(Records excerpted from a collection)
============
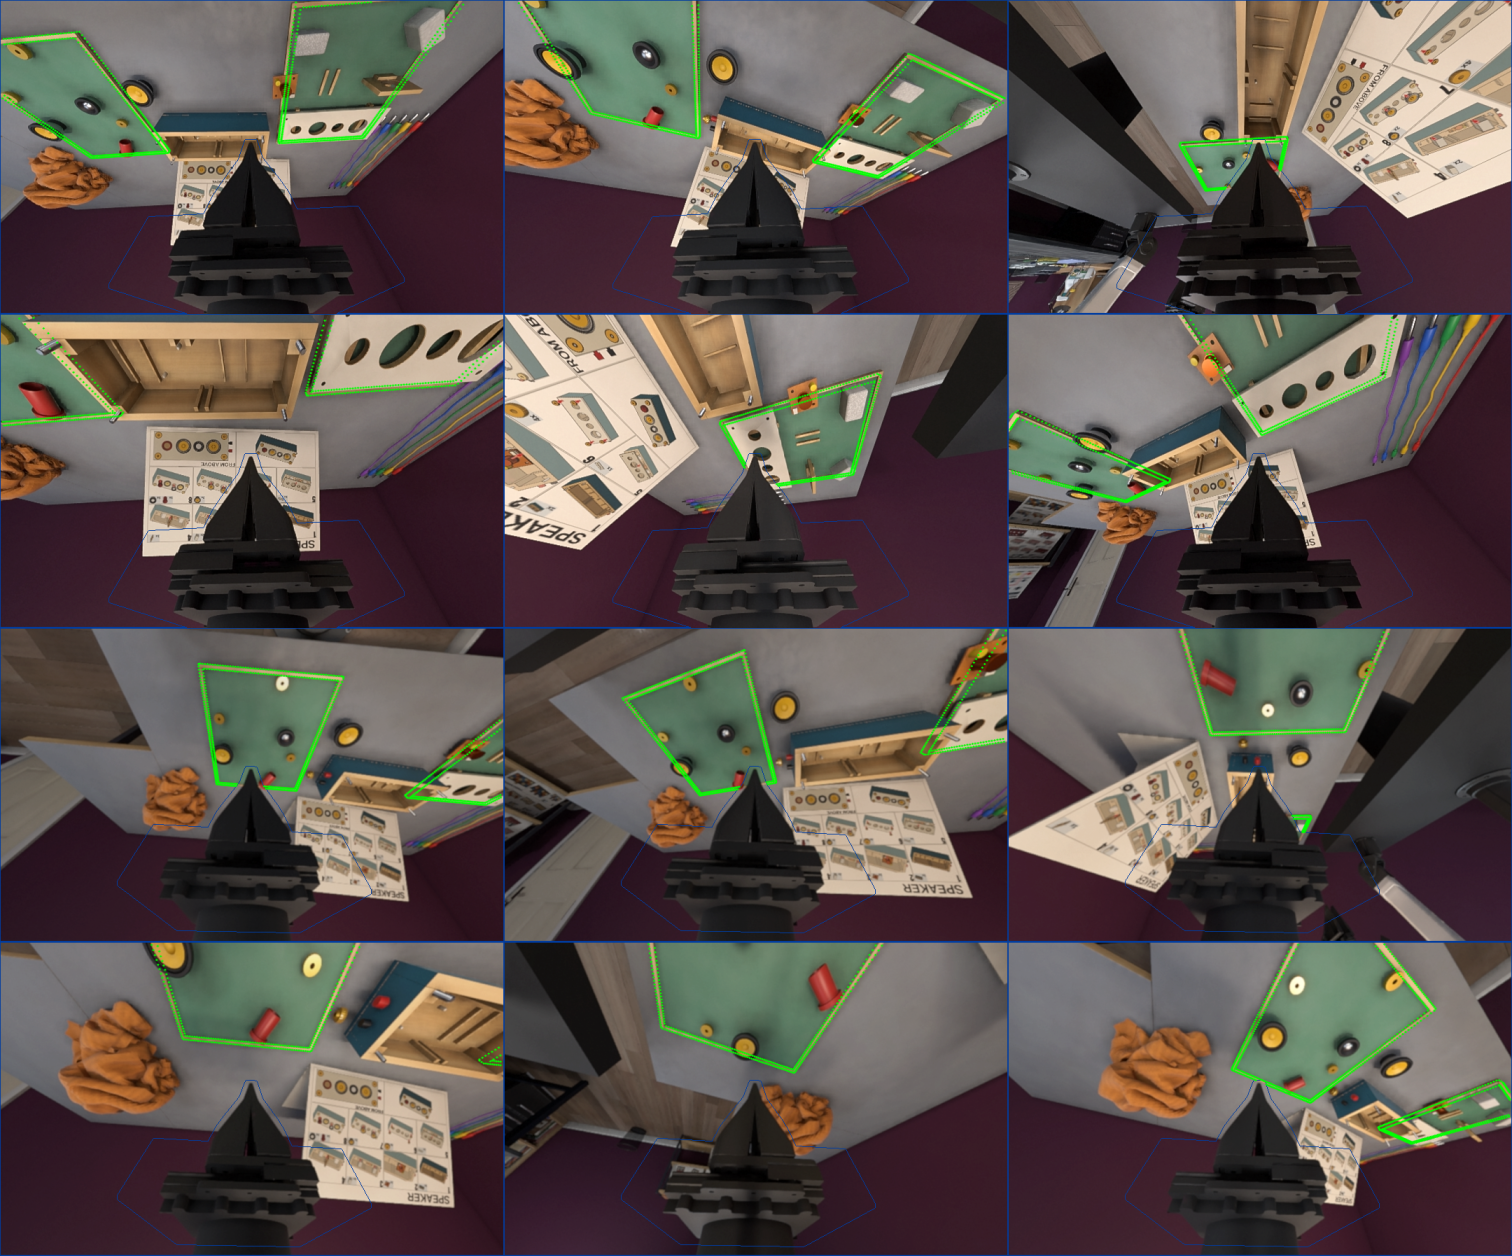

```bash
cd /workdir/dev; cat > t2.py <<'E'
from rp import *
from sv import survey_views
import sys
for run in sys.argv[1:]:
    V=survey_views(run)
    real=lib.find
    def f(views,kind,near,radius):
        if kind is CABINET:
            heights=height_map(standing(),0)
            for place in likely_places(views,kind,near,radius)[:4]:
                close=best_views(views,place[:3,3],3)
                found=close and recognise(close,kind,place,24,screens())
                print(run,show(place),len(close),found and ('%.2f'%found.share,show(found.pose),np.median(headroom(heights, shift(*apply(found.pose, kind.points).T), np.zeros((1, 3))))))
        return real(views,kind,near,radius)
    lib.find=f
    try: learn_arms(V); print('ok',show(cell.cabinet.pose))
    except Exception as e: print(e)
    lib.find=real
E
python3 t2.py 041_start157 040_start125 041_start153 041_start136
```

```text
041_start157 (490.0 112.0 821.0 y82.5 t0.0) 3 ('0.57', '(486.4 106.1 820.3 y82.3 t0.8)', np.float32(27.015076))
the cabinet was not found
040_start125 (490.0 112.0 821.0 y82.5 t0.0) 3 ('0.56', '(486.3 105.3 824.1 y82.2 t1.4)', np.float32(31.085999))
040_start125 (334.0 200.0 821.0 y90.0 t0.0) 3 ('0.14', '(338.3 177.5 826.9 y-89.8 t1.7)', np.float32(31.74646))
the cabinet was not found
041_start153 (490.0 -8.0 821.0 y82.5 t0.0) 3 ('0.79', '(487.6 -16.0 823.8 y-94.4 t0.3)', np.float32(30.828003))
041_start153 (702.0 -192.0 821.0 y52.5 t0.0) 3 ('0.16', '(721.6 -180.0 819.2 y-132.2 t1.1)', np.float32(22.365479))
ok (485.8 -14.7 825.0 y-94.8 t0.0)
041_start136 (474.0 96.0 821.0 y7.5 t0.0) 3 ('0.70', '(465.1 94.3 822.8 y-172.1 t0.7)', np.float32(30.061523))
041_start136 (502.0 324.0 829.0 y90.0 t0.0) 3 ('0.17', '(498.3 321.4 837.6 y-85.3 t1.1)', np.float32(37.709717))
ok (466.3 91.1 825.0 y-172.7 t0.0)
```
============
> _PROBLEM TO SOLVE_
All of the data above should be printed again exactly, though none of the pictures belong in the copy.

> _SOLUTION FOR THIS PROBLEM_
```bash
cd /workdir/dev; cat > t2.py <<'E'
from rp import *
from sv import survey_views
import sys
for run in sys.argv[1:]:
    V=survey_views(run)
    real=lib.find
    def f(views,kind,near,radius):
        if kind is CABINET:
            heights=height_map(standing(),0)
            for place in likely_places(views,kind,near,radius)[:4]:
                close=best_views(views,place[:3,3],3)
                found=close and recognise(close,kind,place,24,screens())
                print(run,show(place),len(close),found and ('%.2f'%found.share,show(found.pose),np.median(headroom(heights, shift(*apply(found.pose, kind.points).T), np.zeros((1, 3))))))
        return real(views,kind,near,radius)
    lib.find=f
    try: learn_arms(V); print('ok',show(cell.cabinet.pose))
    except Exception as e: print(e)
    lib.find=real
E
python3 t2.py 041_start157 040_start125 041_start153 041_start136
```

```text
041_start157 (490.0 112.0 821.0 y82.5 t0.0) 3 ('0.57', '(486.4 106.1 820.3 y82.3 t0.8)', np.float32(27.015076))
the cabinet was not found
040_start125 (490.0 112.0 821.0 y82.5 t0.0) 3 ('0.56', '(486.3 105.3 824.1 y82.2 t1.4)', np.float32(31.085999))
040_start125 (334.0 200.0 821.0 y90.0 t0.0) 3 ('0.14', '(338.3 177.5 826.9 y-89.8 t1.7)', np.float32(31.74646))
the cabinet was not found
041_start153 (490.0 -8.0 821.0 y82.5 t0.0) 3 ('0.79', '(487.6 -16.0 823.8 y-94.4 t0.3)', np.float32(30.828003))
041_start153 (702.0 -192.0 821.0 y52.5 t0.0) 3 ('0.16', '(721.6 -180.0 819.2 y-132.2 t1.1)', np.float32(22.365479))
ok (485.8 -14.7 825.0 y-94.8 t0.0)
041_start136 (474.0 96.0 821.0 y7.5 t0.0) 3 ('0.70', '(465.1 94.3 822.8 y-172.1 t0.7)', np.float32(30.061523))
041_start136 (502.0 324.0 829.0 y90.0 t0.0) 3 ('0.17', '(498.3 321.4 837.6 y-85.3 t1.1)', np.float32(37.709717))
ok (466.3 91.1 825.0 y-172.7 t0.0)
```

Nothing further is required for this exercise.